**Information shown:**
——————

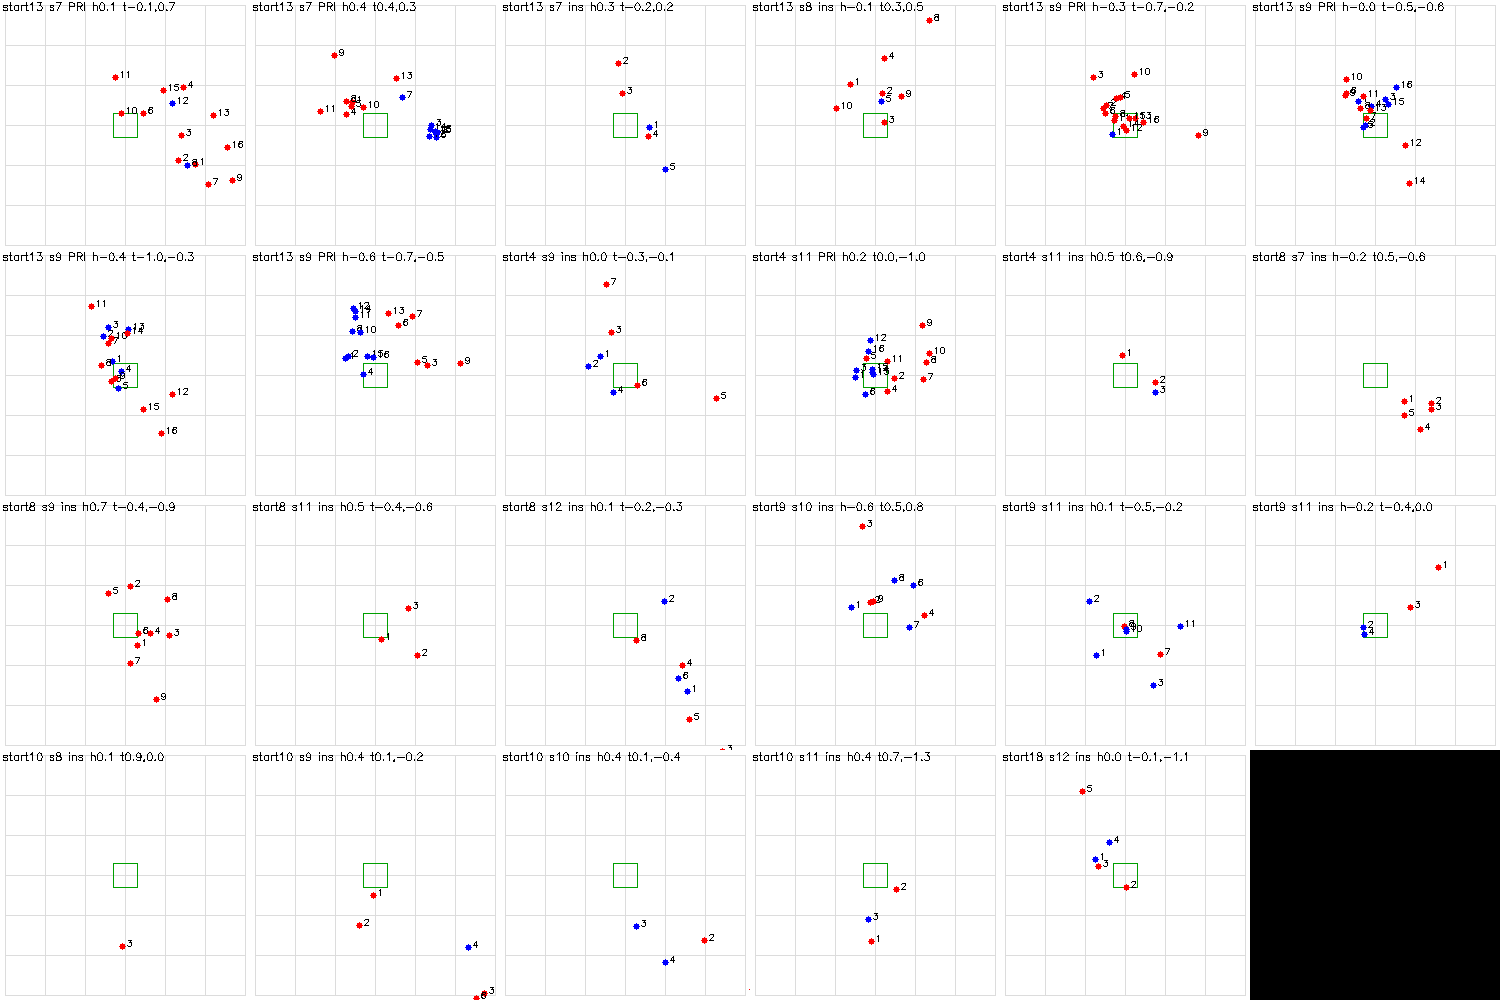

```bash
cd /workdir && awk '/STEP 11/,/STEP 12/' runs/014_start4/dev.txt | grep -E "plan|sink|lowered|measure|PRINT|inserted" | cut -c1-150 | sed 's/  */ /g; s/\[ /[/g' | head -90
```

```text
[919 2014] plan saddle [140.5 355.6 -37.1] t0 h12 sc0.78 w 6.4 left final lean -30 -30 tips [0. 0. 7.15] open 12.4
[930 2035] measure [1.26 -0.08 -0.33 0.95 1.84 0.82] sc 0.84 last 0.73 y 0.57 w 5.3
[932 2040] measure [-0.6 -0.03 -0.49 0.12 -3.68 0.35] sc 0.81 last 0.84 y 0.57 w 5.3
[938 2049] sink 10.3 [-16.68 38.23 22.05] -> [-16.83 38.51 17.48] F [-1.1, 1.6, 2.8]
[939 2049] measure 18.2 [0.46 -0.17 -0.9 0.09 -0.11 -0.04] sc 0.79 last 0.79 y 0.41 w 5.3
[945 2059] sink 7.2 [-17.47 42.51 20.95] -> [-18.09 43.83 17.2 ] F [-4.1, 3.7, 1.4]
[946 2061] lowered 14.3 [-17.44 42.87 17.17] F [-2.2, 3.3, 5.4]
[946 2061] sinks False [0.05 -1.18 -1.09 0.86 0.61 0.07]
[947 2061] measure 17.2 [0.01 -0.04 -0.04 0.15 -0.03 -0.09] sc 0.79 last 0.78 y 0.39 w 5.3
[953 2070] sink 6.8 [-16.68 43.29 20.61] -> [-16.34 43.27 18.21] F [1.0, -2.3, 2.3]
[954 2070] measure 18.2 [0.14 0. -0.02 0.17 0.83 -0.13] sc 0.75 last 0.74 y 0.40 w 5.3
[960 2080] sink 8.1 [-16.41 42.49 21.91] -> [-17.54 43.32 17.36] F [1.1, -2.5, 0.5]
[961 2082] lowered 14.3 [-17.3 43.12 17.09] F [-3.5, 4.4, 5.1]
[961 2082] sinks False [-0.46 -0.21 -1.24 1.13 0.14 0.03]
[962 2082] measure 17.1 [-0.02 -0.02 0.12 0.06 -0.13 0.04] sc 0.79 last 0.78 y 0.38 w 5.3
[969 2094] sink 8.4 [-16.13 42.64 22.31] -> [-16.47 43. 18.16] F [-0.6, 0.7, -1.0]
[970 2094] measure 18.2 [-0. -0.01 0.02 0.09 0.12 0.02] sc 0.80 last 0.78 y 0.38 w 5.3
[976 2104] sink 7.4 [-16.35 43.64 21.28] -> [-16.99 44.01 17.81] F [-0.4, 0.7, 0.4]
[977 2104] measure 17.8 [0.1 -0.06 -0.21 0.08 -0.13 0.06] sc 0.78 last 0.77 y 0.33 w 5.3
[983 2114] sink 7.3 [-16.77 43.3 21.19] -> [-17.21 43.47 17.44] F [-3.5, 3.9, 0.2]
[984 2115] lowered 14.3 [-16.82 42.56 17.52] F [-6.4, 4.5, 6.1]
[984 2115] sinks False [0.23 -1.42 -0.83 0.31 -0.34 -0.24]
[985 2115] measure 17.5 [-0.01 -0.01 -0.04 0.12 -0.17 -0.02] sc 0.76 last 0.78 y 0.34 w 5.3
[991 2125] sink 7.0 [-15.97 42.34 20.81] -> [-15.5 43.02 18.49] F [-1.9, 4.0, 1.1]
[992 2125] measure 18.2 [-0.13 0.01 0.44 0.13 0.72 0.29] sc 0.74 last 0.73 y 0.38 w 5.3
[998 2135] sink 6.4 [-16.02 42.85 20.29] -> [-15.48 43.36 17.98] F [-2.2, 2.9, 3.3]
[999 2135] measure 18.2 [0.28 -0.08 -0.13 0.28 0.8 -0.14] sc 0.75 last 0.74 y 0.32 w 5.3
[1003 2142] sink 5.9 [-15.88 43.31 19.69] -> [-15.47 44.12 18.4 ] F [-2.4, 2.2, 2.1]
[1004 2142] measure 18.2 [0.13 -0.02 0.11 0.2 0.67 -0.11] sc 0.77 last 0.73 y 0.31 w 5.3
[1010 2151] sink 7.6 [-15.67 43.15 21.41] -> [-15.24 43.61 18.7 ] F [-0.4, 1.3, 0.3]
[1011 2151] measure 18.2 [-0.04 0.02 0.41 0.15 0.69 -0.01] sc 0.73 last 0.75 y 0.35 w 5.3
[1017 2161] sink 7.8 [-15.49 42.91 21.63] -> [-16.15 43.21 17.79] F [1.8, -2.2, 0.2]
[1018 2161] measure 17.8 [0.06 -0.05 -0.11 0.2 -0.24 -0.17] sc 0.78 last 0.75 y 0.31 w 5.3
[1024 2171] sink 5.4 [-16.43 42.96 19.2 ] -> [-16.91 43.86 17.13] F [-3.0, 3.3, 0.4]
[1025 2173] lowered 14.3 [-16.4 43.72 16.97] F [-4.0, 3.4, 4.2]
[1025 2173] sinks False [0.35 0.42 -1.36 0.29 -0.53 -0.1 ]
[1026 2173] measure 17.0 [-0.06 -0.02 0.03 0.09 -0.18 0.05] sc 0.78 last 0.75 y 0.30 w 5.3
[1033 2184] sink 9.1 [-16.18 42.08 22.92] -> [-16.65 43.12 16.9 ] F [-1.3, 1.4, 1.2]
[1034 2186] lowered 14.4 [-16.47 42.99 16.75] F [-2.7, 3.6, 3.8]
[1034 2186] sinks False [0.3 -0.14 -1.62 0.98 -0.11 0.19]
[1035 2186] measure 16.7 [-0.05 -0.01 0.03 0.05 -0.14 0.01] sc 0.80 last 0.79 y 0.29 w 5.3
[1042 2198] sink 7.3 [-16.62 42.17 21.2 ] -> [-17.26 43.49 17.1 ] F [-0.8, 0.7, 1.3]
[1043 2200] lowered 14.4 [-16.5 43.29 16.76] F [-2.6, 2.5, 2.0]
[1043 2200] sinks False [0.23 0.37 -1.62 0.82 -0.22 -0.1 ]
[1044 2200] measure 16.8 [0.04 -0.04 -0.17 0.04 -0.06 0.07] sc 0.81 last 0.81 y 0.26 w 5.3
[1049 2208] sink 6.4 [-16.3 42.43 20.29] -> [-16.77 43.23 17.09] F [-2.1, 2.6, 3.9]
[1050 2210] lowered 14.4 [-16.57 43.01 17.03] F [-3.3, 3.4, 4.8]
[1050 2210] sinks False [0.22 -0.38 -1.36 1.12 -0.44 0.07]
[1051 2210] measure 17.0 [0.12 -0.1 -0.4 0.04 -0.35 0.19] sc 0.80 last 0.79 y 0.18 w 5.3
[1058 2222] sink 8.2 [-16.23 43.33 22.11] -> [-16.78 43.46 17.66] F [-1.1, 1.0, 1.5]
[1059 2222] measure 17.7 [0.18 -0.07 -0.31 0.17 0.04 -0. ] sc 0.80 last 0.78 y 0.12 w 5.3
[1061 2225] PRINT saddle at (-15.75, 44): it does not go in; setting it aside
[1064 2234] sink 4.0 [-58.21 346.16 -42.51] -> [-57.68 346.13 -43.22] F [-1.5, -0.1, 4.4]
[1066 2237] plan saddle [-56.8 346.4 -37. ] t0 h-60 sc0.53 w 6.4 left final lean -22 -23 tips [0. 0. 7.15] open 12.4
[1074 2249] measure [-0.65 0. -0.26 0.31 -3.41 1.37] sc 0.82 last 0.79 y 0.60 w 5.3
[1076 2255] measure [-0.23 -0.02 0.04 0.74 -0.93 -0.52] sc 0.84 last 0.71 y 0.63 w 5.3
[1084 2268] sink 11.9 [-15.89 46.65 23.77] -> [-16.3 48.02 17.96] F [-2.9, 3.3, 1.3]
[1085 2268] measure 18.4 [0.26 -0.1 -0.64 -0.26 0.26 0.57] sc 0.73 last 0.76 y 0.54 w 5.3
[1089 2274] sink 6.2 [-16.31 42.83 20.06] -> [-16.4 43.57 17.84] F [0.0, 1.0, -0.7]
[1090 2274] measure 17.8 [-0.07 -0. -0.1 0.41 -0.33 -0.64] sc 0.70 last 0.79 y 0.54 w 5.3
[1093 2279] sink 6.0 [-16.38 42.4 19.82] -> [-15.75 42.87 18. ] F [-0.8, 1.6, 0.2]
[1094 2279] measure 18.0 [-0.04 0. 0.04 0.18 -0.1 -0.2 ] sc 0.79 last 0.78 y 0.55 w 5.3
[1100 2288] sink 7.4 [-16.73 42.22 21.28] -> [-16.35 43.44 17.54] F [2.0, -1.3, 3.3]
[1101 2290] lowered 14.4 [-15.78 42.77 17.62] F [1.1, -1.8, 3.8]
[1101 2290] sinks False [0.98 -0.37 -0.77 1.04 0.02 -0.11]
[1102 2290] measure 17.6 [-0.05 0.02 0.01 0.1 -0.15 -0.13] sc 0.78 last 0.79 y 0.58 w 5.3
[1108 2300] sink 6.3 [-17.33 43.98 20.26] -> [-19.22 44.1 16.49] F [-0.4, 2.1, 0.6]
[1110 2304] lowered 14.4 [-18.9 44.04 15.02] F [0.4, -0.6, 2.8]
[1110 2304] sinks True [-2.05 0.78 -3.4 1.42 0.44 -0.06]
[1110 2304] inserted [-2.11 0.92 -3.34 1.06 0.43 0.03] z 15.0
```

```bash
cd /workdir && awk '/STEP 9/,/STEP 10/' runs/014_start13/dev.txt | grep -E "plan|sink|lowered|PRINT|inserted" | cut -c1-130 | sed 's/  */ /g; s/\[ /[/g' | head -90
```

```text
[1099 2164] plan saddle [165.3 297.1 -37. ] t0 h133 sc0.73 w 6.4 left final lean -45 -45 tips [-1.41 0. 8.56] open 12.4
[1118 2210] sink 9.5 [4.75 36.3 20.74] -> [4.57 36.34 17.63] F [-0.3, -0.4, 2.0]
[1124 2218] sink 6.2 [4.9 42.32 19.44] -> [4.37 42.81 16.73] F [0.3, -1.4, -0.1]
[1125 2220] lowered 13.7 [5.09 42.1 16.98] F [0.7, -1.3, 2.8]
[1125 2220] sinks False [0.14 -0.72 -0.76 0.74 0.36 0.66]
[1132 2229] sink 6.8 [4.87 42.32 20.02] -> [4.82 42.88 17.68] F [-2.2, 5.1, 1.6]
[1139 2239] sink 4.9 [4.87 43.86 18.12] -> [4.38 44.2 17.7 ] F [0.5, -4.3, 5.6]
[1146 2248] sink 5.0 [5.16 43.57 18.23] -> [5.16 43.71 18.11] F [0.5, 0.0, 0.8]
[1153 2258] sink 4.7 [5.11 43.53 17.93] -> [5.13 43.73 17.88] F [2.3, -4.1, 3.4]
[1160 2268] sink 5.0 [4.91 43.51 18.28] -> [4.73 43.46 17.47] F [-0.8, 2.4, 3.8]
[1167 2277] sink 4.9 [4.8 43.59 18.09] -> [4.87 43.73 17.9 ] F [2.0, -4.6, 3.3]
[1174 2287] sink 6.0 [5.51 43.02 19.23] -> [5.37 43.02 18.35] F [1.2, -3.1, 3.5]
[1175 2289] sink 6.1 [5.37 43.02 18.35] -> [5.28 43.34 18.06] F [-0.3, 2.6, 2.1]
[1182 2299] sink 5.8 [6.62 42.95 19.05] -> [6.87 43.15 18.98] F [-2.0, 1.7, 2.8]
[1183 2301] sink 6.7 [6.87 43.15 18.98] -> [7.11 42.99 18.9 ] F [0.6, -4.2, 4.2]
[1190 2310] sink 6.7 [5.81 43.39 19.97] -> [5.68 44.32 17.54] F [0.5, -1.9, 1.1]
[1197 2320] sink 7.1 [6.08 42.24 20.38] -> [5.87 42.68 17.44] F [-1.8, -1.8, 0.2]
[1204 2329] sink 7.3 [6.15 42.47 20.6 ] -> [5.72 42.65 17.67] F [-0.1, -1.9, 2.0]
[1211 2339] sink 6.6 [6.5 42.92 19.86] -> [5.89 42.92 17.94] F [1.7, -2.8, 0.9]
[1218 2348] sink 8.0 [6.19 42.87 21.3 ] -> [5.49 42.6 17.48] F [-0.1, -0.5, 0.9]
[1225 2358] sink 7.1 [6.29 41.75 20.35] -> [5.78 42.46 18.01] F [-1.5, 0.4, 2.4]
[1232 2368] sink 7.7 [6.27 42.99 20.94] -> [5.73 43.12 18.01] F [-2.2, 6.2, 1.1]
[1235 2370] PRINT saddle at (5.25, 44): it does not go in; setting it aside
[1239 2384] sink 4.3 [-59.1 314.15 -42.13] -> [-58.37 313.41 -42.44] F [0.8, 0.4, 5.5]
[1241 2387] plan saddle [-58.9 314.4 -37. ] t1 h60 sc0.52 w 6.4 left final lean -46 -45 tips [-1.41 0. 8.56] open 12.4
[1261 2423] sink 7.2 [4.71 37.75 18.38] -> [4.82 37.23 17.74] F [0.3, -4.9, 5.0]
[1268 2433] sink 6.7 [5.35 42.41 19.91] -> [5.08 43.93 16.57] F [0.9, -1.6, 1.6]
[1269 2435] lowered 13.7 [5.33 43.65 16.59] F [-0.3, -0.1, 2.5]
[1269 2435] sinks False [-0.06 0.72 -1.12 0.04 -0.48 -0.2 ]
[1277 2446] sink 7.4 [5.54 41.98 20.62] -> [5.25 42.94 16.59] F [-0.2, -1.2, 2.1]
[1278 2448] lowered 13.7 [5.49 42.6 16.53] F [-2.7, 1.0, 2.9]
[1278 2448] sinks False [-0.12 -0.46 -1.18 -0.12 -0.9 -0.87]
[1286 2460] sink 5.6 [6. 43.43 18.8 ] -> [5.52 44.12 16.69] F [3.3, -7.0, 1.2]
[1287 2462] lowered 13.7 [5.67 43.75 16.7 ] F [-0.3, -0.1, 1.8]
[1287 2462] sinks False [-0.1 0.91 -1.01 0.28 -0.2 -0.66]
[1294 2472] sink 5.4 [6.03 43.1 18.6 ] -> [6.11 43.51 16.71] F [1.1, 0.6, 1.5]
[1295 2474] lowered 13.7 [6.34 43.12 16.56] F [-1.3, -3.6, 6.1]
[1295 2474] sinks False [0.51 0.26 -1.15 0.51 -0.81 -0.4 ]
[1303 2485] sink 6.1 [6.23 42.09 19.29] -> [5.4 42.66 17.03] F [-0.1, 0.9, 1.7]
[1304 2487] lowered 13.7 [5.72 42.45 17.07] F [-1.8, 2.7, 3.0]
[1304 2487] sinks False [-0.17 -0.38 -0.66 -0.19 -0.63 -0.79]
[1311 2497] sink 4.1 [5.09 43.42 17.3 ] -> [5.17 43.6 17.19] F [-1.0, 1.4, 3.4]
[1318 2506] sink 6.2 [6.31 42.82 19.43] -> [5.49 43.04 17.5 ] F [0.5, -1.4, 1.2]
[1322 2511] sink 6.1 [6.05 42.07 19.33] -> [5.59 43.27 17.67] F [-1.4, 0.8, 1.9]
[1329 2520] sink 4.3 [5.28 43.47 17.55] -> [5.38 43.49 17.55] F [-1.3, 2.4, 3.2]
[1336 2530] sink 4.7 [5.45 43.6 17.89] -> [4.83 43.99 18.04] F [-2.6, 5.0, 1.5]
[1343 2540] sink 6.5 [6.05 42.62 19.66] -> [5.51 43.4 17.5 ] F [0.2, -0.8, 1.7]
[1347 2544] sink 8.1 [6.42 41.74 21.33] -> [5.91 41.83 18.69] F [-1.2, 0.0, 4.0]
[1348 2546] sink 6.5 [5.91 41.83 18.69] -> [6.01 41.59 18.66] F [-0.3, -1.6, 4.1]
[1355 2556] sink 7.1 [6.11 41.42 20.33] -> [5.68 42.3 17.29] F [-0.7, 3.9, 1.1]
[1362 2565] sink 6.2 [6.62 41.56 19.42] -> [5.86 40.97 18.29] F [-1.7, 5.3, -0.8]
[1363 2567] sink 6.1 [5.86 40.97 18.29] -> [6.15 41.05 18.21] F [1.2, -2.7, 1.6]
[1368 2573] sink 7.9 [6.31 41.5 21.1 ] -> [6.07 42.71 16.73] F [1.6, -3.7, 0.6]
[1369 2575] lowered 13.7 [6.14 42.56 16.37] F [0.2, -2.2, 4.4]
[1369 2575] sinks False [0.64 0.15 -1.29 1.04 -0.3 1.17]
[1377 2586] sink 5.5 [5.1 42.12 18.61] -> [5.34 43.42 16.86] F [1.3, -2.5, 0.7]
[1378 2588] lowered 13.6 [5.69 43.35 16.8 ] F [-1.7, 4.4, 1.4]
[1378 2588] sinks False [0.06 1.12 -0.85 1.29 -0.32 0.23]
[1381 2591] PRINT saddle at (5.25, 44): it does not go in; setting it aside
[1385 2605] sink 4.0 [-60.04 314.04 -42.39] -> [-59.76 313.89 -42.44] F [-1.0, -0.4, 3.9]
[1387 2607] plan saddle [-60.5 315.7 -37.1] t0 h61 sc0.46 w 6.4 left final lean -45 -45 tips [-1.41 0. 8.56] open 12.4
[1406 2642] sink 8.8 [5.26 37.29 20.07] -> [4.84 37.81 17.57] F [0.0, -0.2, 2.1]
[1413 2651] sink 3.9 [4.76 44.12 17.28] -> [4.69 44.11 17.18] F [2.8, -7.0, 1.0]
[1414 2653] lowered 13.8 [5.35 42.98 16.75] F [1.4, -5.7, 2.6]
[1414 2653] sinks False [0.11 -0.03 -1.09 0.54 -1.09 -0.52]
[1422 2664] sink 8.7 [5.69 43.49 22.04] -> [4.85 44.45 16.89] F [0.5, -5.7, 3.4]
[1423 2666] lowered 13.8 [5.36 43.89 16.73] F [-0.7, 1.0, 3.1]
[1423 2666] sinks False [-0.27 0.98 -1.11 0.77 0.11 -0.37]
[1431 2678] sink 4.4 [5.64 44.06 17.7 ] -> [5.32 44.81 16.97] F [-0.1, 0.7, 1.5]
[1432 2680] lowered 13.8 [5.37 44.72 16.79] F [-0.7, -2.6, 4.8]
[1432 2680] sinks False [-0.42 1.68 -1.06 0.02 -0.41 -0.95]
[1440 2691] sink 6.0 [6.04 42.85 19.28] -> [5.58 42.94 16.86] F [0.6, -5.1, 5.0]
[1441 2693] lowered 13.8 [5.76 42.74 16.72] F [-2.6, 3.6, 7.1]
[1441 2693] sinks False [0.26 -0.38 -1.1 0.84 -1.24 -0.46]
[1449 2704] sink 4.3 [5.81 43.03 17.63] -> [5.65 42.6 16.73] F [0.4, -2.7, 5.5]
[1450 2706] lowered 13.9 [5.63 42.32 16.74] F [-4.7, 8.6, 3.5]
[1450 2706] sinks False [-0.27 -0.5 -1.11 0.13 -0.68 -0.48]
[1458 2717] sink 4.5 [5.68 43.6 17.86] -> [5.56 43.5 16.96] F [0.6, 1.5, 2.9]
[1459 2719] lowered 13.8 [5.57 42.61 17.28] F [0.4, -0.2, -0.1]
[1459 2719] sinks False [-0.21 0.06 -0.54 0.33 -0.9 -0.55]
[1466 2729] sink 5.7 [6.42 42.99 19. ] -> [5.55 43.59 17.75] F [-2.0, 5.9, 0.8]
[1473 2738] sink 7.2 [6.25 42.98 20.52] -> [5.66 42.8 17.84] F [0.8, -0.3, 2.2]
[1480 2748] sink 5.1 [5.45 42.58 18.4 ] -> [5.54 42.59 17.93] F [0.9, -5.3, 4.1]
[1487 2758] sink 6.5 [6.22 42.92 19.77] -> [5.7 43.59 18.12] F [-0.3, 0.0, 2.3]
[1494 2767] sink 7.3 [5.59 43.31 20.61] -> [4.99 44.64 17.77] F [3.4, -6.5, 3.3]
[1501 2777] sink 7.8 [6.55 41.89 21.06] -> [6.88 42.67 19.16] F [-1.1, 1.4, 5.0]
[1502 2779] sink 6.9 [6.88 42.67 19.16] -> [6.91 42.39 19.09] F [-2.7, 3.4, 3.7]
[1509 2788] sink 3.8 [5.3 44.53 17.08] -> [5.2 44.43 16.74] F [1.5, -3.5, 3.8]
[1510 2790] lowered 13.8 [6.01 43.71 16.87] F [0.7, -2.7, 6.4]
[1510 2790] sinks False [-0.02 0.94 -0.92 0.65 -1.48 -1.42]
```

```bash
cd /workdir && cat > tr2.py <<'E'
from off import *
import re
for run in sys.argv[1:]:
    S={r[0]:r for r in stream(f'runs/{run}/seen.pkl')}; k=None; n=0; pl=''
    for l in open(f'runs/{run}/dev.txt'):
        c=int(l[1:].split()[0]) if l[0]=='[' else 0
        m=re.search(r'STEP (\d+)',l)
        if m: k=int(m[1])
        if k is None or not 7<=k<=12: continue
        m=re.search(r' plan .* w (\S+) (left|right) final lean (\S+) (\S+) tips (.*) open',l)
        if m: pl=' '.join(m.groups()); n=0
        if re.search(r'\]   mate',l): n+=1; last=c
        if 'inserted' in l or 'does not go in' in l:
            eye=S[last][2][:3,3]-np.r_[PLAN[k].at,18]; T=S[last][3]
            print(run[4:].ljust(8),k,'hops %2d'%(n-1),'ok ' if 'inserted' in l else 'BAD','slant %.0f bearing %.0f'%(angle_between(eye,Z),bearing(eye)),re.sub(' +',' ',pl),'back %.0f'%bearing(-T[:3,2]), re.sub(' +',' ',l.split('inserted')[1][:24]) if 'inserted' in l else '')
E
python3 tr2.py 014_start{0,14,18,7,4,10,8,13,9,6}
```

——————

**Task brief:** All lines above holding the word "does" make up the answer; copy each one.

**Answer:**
[1061 2225] PRINT saddle at (-15.75, 44): it does not go in; setting it aside
[1235 2370] PRINT saddle at (5.25, 44): it does not go in; setting it aside
[1381 2591] PRINT saddle at (5.25, 44): it does not go in; setting it aside
        if 'inserted' in l or 'does not go in' in l:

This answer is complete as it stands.